Magnetic resonance in quantum computing and in accurate measurements of the nuclear moments of atoms and molecules

TL;DR

This paper derives exact spin wave functions under oscillating magnetic fields, enabling quantum computing operations and precise measurements of nuclear moments in atoms and molecules, with applications to NMR and EPR techniques.

Contribution

It provides closed-form solutions for spin wave functions that facilitate controlled quantum state transitions and high-precision nuclear moment measurements.

Findings

Exact solutions for nuclear and electronic spin wave functions.

Application to high-precision measurements of nuclear moments.

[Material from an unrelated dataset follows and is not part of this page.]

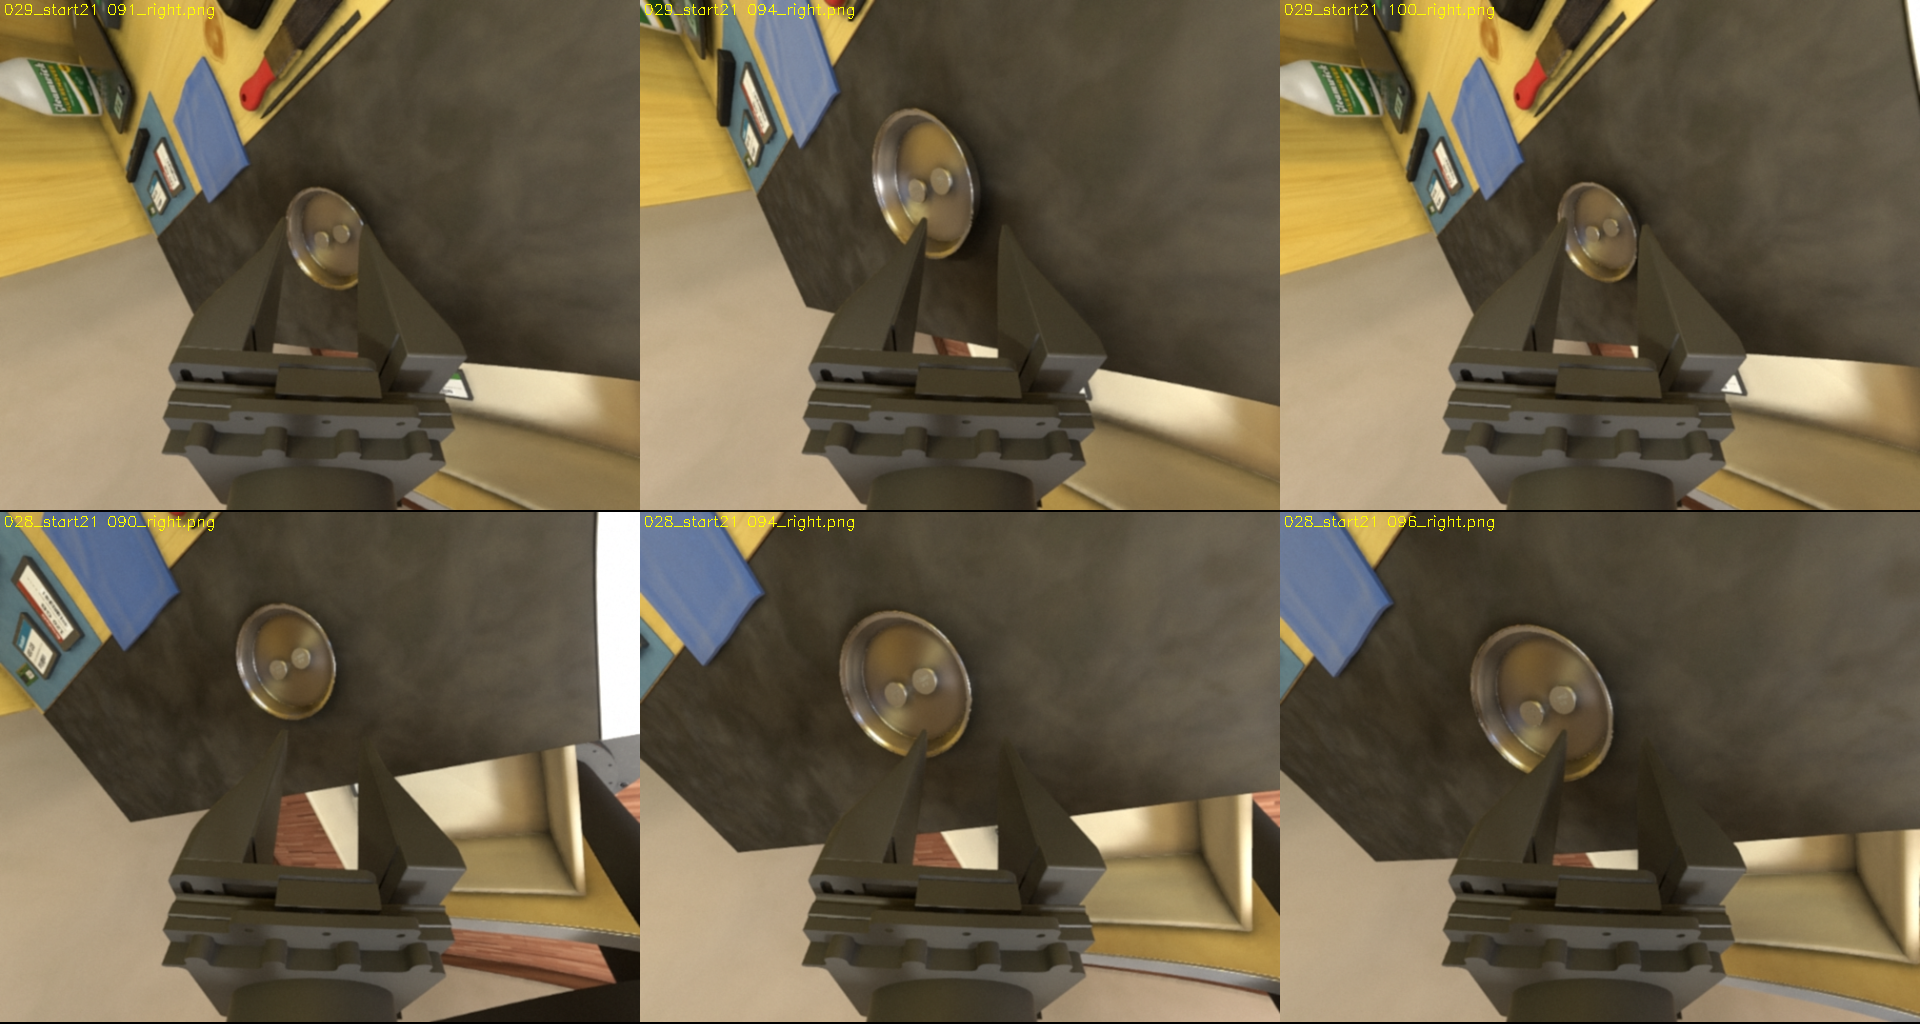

Potential to resolve inconsistencies in existing hyperfine data.

Abstract

Modern experimental techniques can generate magnetic fields of the form H(t) = H0 z-hat + H1 [x-hat cos({\omega}t) + y-hat sin({\omega}t)], at frequencies within an order of magnitude of the nuclear magnetic resonance (NMR) and electron paramagnetic resonance (EPR) frequencies, {\omega}n0 and {\omega}e0, respectively, when acting on atoms or molecules. We derive simple closed-form expressions for the exact nuclear- and electronic-spin wave functions that enable controlled transitions between entangled states, allowing an atom or molecule to function as a quantum computer. These solutions also enable precise NMR or EPR measurements of nuclear moments in atoms and molecules. We present examples relevant to measurements of the nuclear moments of 14N, 7Li, and 133Cs. Because existing hyperfine measurements of the lowest three nuclear moments of 133Cs are mutually inconsistent, the proposed NMR/EPR experiments provide a route to measuring all seven of its nuclear moments with high precision.